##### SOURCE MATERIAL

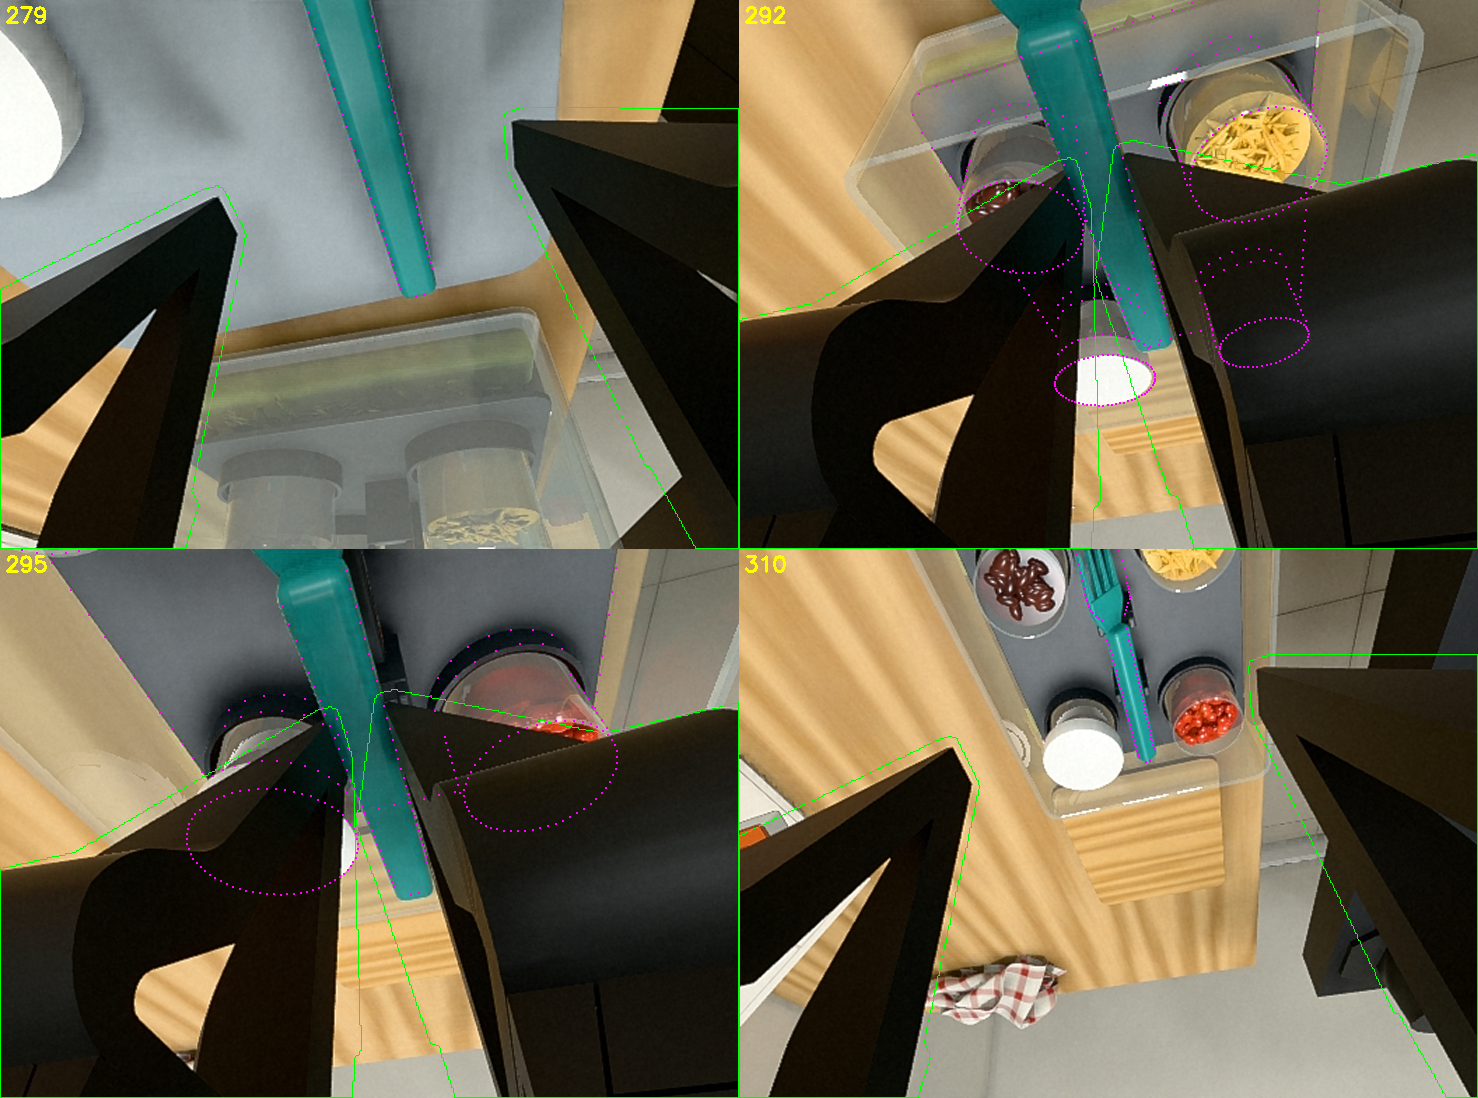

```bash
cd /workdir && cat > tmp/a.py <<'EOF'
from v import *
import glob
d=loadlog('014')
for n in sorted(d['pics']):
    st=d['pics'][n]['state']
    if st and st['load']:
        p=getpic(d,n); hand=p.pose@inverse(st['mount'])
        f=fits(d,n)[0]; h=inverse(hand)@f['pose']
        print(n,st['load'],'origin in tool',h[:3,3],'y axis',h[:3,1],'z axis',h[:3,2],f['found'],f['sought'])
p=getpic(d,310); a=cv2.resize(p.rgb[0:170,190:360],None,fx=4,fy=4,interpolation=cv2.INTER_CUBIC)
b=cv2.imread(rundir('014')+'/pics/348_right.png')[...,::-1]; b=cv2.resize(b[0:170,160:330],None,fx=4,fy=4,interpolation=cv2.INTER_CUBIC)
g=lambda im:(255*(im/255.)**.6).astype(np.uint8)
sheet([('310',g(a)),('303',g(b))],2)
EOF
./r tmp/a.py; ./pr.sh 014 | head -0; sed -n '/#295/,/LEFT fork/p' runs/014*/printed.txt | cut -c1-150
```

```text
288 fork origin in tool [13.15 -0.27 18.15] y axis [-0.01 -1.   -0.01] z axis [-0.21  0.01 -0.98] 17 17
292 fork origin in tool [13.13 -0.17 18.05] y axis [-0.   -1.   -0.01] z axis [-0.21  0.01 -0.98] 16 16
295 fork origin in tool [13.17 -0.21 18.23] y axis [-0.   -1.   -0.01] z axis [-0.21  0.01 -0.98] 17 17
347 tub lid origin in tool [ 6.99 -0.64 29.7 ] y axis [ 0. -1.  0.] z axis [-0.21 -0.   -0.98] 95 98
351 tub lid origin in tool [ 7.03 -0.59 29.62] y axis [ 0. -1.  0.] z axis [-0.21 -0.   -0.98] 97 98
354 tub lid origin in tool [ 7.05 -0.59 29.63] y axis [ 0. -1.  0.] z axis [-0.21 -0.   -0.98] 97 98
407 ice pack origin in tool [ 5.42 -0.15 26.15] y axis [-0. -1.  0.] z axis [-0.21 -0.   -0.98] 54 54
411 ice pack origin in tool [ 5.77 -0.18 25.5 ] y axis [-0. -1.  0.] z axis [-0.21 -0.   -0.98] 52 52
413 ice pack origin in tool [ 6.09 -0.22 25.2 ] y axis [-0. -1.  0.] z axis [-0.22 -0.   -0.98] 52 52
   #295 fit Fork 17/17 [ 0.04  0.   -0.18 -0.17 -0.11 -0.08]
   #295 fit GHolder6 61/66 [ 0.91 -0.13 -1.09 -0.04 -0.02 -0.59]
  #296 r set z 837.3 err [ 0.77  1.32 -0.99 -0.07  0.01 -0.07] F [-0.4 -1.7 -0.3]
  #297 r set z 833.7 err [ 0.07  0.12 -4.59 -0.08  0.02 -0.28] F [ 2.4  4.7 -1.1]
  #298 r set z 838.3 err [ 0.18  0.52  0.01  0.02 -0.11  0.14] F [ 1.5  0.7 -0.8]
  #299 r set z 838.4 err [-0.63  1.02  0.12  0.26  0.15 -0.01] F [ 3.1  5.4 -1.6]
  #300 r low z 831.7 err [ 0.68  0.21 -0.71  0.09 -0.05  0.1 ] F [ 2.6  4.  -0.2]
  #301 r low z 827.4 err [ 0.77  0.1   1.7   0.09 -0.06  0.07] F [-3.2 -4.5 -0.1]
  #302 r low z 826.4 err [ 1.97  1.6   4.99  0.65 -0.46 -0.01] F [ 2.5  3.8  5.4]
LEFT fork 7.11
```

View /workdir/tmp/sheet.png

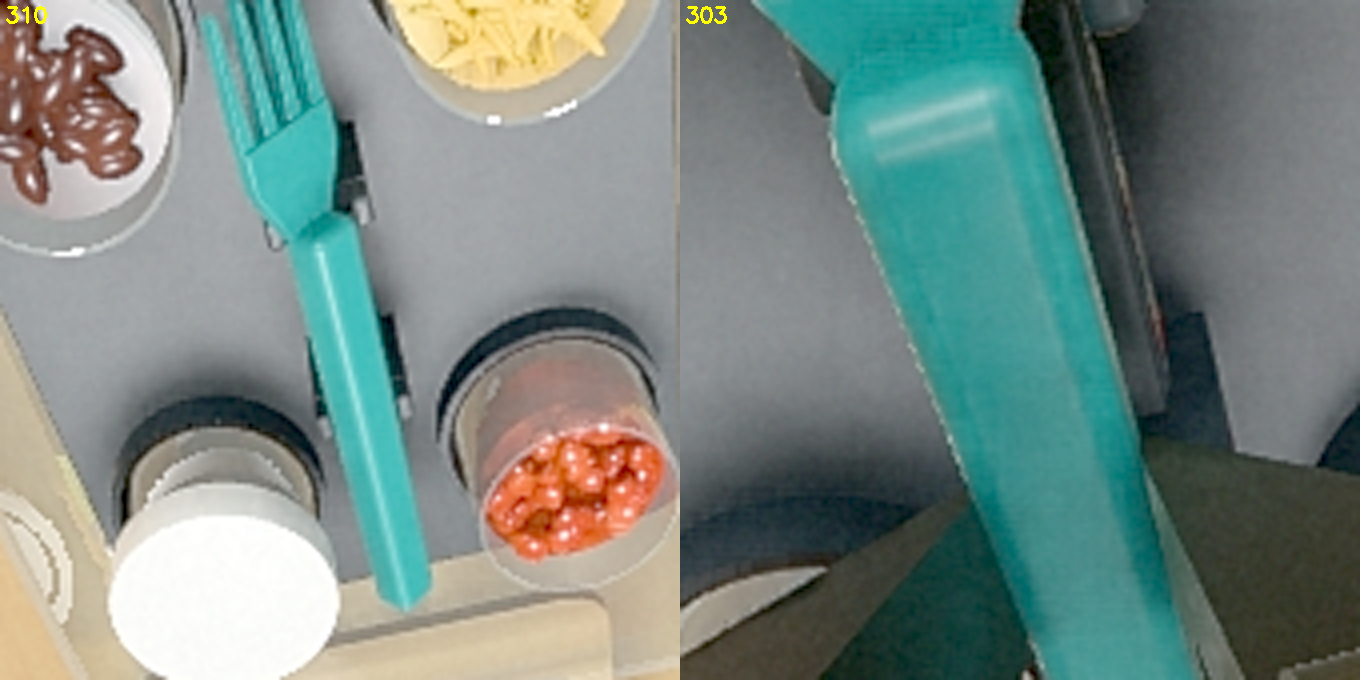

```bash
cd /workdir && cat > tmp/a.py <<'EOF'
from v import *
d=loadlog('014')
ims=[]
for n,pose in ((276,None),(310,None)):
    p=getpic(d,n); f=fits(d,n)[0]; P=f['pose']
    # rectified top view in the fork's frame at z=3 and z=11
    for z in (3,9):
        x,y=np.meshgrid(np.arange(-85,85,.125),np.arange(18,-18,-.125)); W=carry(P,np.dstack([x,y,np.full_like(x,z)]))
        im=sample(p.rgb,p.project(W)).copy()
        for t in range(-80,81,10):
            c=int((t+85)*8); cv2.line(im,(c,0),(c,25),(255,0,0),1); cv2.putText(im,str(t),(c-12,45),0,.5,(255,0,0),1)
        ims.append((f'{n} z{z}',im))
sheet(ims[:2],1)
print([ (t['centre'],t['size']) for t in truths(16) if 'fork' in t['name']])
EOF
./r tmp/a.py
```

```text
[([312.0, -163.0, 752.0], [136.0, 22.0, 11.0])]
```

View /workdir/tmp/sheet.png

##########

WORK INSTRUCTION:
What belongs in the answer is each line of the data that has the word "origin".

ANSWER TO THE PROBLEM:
        print(n,st['load'],'origin in tool',h[:3,3],'y axis',h[:3,1],'z axis',h[:3,2],f['found'],f['sought'])
288 fork origin in tool [13.15 -0.27 18.15] y axis [-0.01 -1.   -0.01] z axis [-0.21  0.01 -0.98] 17 17
292 fork origin in tool [13.13 -0.17 18.05] y axis [-0.   -1.   -0.01] z axis [-0.21  0.01 -0.98] 16 16
295 fork origin in tool [13.17 -0.21 18.23] y axis [-0.   -1.   -0.01] z axis [-0.21  0.01 -0.98] 17 17
347 tub lid origin in tool [ 6.99 -0.64 29.7 ] y axis [ 0. -1.  0.] z axis [-0.21 -0.   -0.98] 95 98
351 tub lid origin in tool [ 7.03 -0.59 29.62] y axis [ 0. -1.  0.] z axis [-0.21 -0.   -0.98] 97 98
354 tub lid origin in tool [ 7.05 -0.59 29.63] y axis [ 0. -1.  0.] z axis [-0.21 -0.   -0.98] 97 98
407 ice pack origin in tool [ 5.42 -0.15 26.15] y axis [-0. -1.  0.] z axis [-0.21 -0.   -0.98] 54 54
411 ice pack origin in tool [ 5.77 -0.18 25.5 ] y axis [-0. -1.  0.] z axis [-0.21 -0.   -0.98] 52 52
413 ice pack origin in tool [ 6.09 -0.22 25.2 ] y axis [-0. -1.  0.] z axis [-0.22 -0.   -0.98] 52 52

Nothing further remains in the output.